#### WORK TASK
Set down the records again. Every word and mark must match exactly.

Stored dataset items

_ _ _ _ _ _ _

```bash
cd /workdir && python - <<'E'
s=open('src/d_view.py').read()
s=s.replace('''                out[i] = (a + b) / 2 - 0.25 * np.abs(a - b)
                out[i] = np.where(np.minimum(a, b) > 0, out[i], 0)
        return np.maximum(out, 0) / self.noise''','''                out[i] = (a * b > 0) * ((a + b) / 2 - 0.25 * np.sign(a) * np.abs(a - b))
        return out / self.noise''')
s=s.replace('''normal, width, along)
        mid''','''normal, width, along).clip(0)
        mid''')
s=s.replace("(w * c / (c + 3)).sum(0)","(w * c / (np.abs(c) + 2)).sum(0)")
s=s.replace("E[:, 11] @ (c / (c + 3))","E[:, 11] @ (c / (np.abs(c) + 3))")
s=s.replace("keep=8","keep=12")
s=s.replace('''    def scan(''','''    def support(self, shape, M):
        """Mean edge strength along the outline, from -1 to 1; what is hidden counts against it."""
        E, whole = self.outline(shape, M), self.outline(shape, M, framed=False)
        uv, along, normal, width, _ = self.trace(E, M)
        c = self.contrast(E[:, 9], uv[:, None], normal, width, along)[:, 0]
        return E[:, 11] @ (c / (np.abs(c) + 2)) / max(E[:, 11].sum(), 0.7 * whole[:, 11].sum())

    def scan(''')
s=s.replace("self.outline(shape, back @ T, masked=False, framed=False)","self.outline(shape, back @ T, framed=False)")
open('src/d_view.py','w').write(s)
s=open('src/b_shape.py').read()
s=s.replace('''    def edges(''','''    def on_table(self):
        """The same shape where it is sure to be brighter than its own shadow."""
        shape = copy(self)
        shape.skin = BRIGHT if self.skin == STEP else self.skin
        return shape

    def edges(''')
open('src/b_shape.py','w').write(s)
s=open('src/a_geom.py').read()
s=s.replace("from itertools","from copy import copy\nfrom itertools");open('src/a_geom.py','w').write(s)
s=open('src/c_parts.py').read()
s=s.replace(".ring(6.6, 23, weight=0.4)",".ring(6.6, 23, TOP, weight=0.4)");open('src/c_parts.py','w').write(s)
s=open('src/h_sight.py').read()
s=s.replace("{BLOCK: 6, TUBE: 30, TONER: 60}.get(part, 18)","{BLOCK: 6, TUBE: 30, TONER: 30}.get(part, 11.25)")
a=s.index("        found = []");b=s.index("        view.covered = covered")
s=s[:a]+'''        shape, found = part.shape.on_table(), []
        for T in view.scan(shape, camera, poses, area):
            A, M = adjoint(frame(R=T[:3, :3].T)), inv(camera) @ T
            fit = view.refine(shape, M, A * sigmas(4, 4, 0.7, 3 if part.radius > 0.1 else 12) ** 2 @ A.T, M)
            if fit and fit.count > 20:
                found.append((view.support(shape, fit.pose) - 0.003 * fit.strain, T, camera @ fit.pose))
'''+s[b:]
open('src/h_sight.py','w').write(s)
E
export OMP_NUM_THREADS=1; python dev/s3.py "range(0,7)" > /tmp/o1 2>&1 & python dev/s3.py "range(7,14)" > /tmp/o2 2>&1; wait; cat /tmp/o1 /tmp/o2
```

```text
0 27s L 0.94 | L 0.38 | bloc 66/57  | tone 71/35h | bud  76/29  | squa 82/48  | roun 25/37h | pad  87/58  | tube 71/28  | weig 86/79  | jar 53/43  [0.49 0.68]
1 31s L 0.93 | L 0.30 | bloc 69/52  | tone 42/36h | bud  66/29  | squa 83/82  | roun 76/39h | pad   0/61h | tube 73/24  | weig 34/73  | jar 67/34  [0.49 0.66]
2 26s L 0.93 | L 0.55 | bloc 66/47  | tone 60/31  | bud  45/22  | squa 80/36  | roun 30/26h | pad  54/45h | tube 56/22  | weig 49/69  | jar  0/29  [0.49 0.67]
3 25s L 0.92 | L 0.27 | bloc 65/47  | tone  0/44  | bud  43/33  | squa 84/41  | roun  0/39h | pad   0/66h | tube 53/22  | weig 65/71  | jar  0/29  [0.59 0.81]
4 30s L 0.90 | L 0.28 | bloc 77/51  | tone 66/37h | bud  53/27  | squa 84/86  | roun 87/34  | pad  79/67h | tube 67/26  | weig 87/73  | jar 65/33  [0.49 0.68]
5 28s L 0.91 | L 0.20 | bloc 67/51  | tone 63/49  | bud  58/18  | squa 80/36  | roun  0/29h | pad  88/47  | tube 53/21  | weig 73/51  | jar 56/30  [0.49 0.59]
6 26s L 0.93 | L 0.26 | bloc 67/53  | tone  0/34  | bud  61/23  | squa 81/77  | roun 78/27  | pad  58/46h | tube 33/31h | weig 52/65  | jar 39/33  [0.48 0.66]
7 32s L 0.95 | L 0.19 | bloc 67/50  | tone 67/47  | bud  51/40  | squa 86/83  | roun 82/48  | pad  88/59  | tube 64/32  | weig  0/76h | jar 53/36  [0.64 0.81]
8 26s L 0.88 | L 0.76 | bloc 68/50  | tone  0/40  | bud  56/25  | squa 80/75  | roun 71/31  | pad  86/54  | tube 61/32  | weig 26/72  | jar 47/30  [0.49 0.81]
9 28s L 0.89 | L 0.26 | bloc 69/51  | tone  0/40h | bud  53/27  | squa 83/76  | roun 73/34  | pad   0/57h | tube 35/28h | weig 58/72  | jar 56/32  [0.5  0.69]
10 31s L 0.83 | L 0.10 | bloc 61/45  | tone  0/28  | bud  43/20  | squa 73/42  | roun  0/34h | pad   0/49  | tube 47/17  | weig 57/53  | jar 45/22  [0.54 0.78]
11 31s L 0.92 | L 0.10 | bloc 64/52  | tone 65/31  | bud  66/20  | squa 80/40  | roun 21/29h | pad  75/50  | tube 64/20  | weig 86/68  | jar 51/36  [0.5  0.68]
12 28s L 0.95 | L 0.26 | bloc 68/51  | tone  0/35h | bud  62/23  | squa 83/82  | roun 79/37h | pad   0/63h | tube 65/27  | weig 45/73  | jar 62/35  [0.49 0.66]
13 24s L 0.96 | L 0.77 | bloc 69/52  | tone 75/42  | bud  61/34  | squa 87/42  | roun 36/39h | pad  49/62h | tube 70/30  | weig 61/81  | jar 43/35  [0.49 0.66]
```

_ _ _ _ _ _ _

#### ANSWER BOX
```bash
cd /workdir && python - <<'E'
s=open('src/d_view.py').read()
s=s.replace('''                out[i] = (a + b) / 2 - 0.25 * np.abs(a - b)
                out[i] = np.where(np.minimum(a, b) > 0, out[i], 0)
        return np.maximum(out, 0) / self.noise''','''                out[i] = (a * b > 0) * ((a + b) / 2 - 0.25 * np.sign(a) * np.abs(a - b))
        return out / self.noise''')
s=s.replace('''normal, width, along)
        mid''','''normal, width, along).clip(0)
        mid''')
s=s.replace("(w * c / (c + 3)).sum(0)","(w * c / (np.abs(c) + 2)).sum(0)")
s=s.replace("E[:, 11] @ (c / (c + 3))","E[:, 11] @ (c / (np.abs(c) + 3))")
s=s.replace("keep=8","keep=12")
s=s.replace('''    def scan(''','''    def support(self, shape, M):
        """Mean edge strength along the outline, from -1 to 1; what is hidden counts against it."""
        E, whole = self.outline(shape, M), self.outline(shape, M, framed=False)
        uv, along, normal, width, _ = self.trace(E, M)
        c = self.contrast(E[:, 9], uv[:, None], normal, width, along)[:, 0]
        return E[:, 11] @ (c / (np.abs(c) + 2)) / max(E[:, 11].sum(), 0.7 * whole[:, 11].sum())

    def scan(''')
s=s.replace("self.outline(shape, back @ T, masked=False, framed=False)","self.outline(shape, back @ T, framed=False)")
open('src/d_view.py','w').write(s)
s=open('src/b_shape.py').read()
s=s.replace('''    def edges(''','''    def on_table(self):
        """The same shape where it is sure to be brighter than its own shadow."""
        shape = copy(self)
        shape.skin = BRIGHT if self.skin == STEP else self.skin
        return shape

    def edges(''')
open('src/b_shape.py','w').write(s)
s=open('src/a_geom.py').read()
s=s.replace("from itertools","from copy import copy\nfrom itertools");open('src/a_geom.py','w').write(s)
s=open('src/c_parts.py').read()
s=s.replace(".ring(6.6, 23, weight=0.4)",".ring(6.6, 23, TOP, weight=0.4)");open('src/c_parts.py','w').write(s)
s=open('src/h_sight.py').read()
s=s.replace("{BLOCK: 6, TUBE: 30, TONER: 60}.get(part, 18)","{BLOCK: 6, TUBE: 30, TONER: 30}.get(part, 11.25)")
a=s.index("        found = []");b=s.index("        view.covered = covered")
s=s[:a]+'''        shape, found = part.shape.on_table(), []
        for T in view.scan(shape, camera, poses, area):
            A, M = adjoint(frame(R=T[:3, :3].T)), inv(camera) @ T
            fit = view.refine(shape, M, A * sigmas(4, 4, 0.7, 3 if part.radius > 0.1 else 12) ** 2 @ A.T, M)
            if fit and fit.count > 20:
                found.append((view.support(shape, fit.pose) - 0.003 * fit.strain, T, camera @ fit.pose))
'''+s[b:]
open('src/h_sight.py','w').write(s)
E
export OMP_NUM_THREADS=1; python dev/s3.py "range(0,7)" > /tmp/o1 2>&1 & python dev/s3.py "range(7,14)" > /tmp/o2 2>&1; wait; cat /tmp/o1 /tmp/o2
```

```text
0 27s L 0.94 | L 0.38 | bloc 66/57  | tone 71/35h | bud  76/29  | squa 82/48  | roun 25/37h | pad  87/58  | tube 71/28  | weig 86/79  | jar 53/43  [0.49 0.68]
1 31s L 0.93 | L 0.30 | bloc 69/52  | tone 42/36h | bud  66/29  | squa 83/82  | roun 76/39h | pad   0/61h | tube 73/24  | weig 34/73  | jar 67/34  [0.49 0.66]
2 26s L 0.93 | L 0.55 | bloc 66/47  | tone 60/31  | bud  45/22  | squa 80/36  | roun 30/26h | pad  54/45h | tube 56/22  | weig 49/69  | jar  0/29  [0.49 0.67]
3 25s L 0.92 | L 0.27 | bloc 65/47  | tone  0/44  | bud  43/33  | squa 84/41  | roun  0/39h | pad   0/66h | tube 53/22  | weig 65/71  | jar  0/29  [0.59 0.81]
4 30s L 0.90 | L 0.28 | bloc 77/51  | tone 66/37h | bud  53/27  | squa 84/86  | roun 87/34  | pad  79/67h | tube 67/26  | weig 87/73  | jar 65/33  [0.49 0.68]
5 28s L 0.91 | L 0.20 | bloc 67/51  | tone 63/49  | bud  58/18  | squa 80/36  | roun  0/29h | pad  88/47  | tube 53/21  | weig 73/51  | jar 56/30  [0.49 0.59]
6 26s L 0.93 | L 0.26 | bloc 67/53  | tone  0/34  | bud  61/23  | squa 81/77  | roun 78/27  | pad  58/46h | tube 33/31h | weig 52/65  | jar 39/33  [0.48 0.66]
7 32s L 0.95 | L 0.19 | bloc 67/50  | tone 67/47  | bud  51/40  | squa 86/83  | roun 82/48  | pad  88/59  | tube 64/32  | weig  0/76h | jar 53/36  [0.64 0.81]
8 26s L 0.88 | L 0.76 | bloc 68/50  | tone  0/40  | bud  56/25  | squa 80/75  | roun 71/31  | pad  86/54  | tube 61/32  | weig 26/72  | jar 47/30  [0.49 0.81]
9 28s L 0.89 | L 0.26 | bloc 69/51  | tone  0/40h | bud  53/27  | squa 83/76  | roun 73/34  | pad   0/57h | tube 35/28h | weig 58/72  | jar 56/32  [0.5  0.69]
10 31s L 0.83 | L 0.10 | bloc 61/45  | tone  0/28  | bud  43/20  | squa 73/42  | roun  0/34h | pad   0/49  | tube 47/17  | weig 57/53  | jar 45/22  [0.54 0.78]
11 31s L 0.92 | L 0.10 | bloc 64/52  | tone 65/31  | bud  66/20  | squa 80/40  | roun 21/29h | pad  75/50  | tube 64/20  | weig 86/68  | jar 51/36  [0.5  0.68]
12 28s L 0.95 | L 0.26 | bloc 68/51  | tone  0/35h | bud  62/23  | squa 83/82  | roun 79/37h | pad   0/63h | tube 65/27  | weig 45/73  | jar 62/35  [0.49 0.66]
13 24s L 0.96 | L 0.77 | bloc 69/52  | tone 75/42  | bud  61/34  | squa 87/42  | roun 36/39h | pad  49/62h | tube 70/30  | weig 61/81  | jar 43/35  [0.49 0.66]
```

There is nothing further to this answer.